Mines : GENMIN présente au gouvernement les avancées décisives du projet de fer de Baniaka
Reçu le 8 février 2026 au Cap par le ministre des Mines, Sosthène Nguema Nguema, le groupe australien GENMIN a exposé l’état d’avancement de ses activités au Gabon, avec un focus particulier sur le projet de fer de Baniaka, dont l’entrée en production est annoncée d’ici la fin de l’année. Une échéance stratégique pour un secteur minier appelé à jouer un rôle central dans la diversification économique du pays.
Conduite par son président Grec Lilleyman, la délégation du groupe minier a présenté les progrès techniques et opérationnels enregistrés par ses filiales locales. Le projet de Baniaka, situé dans le sud-est du pays, est désormais positionné comme l’un des chantiers structurants du portefeuille minier gabonais.
Baniaka, un projet sous pression logistique
Au cœur des échanges : la question cruciale de la logistique ferroviaire. L’évacuation du minerai demeure un facteur déterminant pour la rentabilité et la montée en puissance du projet. Sans corridor d’exportation fluide et sécurisé, aucune exploitation industrielle ne peut atteindre son plein potentiel.
Dans un contexte où le gouvernement affiche une volonté ferme d’accélérer l’industrialisation du secteur extractif, la maîtrise de la chaîne logistique devient un enjeu de souveraineté économique. Le développement du projet Baniaka implique donc une coordination étroite entre opérateurs miniers, autorités publiques et gestionnaires d’infrastructures.
Un partenariat sous le sceau de la performance
Le ministre des Mines s’est félicité des « progrès significatifs » réalisés, qualifiant Baniaka de projet structurant pour l’économie nationale. Il a réaffirmé l’engagement de l’État à accompagner sa mise en œuvre, dans le respect des standards environnementaux et des exigences de création de valeur locale.Au-delà de la simple extraction, l’ambition affichée est claire : inscrire le développement du fer gabonais dans une dynamique de transformation durable, génératrice d’emplois, de recettes fiscales et d’investissements connexes.

Cette audience marque une étape politique importante.
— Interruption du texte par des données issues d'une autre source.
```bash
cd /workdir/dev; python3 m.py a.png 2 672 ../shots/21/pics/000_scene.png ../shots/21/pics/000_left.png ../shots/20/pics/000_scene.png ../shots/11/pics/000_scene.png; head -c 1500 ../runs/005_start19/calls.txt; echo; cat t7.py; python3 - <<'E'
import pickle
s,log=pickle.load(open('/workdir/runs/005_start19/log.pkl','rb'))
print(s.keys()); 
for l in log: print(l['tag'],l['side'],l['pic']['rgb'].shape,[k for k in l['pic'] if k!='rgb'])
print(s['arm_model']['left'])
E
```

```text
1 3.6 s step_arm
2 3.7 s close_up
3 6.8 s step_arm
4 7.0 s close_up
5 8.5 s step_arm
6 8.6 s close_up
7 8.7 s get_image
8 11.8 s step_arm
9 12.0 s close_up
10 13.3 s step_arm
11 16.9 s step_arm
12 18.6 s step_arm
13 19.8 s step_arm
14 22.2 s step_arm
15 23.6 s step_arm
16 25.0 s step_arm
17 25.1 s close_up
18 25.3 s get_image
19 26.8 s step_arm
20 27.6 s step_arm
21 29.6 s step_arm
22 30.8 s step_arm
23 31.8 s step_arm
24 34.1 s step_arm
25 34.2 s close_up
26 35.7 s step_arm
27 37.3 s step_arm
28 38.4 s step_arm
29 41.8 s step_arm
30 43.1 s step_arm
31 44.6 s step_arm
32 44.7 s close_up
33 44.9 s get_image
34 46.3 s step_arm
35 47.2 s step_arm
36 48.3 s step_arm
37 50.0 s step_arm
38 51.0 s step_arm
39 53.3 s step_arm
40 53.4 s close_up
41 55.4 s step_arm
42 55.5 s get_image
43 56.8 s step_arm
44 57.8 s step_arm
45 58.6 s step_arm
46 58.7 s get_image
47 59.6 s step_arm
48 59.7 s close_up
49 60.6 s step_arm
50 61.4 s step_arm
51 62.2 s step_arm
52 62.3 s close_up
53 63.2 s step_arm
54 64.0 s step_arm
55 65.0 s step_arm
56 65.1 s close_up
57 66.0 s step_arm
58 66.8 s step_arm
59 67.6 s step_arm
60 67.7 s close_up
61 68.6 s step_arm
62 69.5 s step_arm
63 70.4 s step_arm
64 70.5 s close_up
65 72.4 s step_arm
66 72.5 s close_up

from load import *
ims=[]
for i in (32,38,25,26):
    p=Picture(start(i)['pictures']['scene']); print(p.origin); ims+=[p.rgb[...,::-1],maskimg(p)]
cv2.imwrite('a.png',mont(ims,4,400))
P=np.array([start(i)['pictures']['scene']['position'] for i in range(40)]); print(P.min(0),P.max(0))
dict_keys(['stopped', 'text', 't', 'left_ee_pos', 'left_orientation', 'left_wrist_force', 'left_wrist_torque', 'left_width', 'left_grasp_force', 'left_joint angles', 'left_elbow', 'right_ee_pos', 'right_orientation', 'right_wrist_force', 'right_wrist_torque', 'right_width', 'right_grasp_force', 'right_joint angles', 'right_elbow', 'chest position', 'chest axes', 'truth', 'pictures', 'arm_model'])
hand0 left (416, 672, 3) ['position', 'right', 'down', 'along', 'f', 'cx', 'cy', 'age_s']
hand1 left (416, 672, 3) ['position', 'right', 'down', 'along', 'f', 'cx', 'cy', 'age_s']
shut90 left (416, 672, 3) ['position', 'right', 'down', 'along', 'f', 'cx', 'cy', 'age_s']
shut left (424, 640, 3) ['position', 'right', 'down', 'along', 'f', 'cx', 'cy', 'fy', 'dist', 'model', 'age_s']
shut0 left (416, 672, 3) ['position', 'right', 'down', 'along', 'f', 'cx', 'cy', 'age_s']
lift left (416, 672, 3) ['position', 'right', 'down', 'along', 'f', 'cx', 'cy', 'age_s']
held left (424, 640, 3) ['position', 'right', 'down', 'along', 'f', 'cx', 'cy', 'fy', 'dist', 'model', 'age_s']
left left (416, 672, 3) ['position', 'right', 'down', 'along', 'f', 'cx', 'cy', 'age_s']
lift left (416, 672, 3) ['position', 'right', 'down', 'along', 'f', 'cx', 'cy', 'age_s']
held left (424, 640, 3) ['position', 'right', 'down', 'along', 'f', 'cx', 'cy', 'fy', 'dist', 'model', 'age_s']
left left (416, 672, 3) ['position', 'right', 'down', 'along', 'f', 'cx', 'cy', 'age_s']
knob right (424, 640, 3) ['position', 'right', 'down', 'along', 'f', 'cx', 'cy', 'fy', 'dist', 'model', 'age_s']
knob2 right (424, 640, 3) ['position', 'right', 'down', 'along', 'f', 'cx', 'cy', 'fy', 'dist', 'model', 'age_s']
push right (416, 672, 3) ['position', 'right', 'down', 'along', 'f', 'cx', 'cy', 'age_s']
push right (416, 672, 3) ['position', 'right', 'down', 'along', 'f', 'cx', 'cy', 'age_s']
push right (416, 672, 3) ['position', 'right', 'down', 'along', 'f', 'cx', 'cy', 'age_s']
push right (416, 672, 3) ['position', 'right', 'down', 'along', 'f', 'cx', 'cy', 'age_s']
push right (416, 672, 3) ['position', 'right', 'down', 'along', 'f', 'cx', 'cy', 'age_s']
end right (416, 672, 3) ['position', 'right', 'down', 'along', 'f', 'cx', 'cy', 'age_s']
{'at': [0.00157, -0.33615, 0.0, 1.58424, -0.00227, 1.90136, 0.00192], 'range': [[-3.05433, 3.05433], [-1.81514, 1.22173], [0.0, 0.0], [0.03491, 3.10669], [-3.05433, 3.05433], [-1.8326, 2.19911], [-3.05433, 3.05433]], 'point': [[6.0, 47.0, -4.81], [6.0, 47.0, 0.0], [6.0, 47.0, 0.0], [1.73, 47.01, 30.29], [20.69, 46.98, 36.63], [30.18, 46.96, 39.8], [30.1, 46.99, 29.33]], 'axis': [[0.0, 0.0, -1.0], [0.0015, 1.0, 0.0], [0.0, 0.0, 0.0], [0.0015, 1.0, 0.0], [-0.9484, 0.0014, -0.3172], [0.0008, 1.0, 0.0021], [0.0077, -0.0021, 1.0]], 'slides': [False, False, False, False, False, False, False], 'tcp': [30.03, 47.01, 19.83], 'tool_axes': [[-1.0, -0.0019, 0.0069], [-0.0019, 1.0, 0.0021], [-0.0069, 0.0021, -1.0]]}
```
Elle traduit la convergence d’intérêts entre l’État gabonais et GENMIN autour d’un modèle minier plus exigeant, plus structuré et orienté vers la performance. Reste désormais à transformer les annonces en résultats concrets. Car dans un secteur où les calendriers sont scrutés et les promesses évaluées à l’aune des tonnes produites, la crédibilité se mesure sur le terrain.